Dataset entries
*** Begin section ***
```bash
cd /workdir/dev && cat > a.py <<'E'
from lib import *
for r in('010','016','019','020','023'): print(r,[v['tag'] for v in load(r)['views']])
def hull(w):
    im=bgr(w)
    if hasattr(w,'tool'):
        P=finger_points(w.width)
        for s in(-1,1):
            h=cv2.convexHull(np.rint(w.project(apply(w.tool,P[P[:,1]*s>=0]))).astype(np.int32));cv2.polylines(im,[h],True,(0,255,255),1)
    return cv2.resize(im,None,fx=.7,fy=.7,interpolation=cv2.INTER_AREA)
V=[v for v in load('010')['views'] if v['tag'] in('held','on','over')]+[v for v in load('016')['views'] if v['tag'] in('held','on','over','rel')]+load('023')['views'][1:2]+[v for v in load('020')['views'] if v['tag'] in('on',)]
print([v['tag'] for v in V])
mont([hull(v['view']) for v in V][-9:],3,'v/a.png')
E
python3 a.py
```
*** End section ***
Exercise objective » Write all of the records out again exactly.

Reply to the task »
```bash
cd /workdir/dev && cat > a.py <<'E'
from lib import *
for r in('010','016','019','020','023'): print(r,[v['tag'] for v in load(r)['views']])
def hull(w):
    im=bgr(w)
    if hasattr(w,'tool'):
        P=finger_points(w.width)
        for s in(-1,1):
            h=cv2.convexHull(np.rint(w.project(apply(w.tool,P[P[:,1]*s>=0]))).astype(np.int32));cv2.polylines(im,[h],True,(0,255,255),1)
    return cv2.resize(im,None,fx=.7,fy=.7,interpolation=cv2.INTER_AREA)
V=[v for v in load('010')['views'] if v['tag'] in('held','on','over')]+[v for v in load('016')['views'] if v['tag'] in('held','on','over','rel')]+load('023')['views'][1:2]+[v for v in load('020')['views'] if v['tag'] in('on',)]
print([v['tag'] for v in V])
mont([hull(v['view']) for v in V][-9:],3,'v/a.png')
E
python3 a.py
```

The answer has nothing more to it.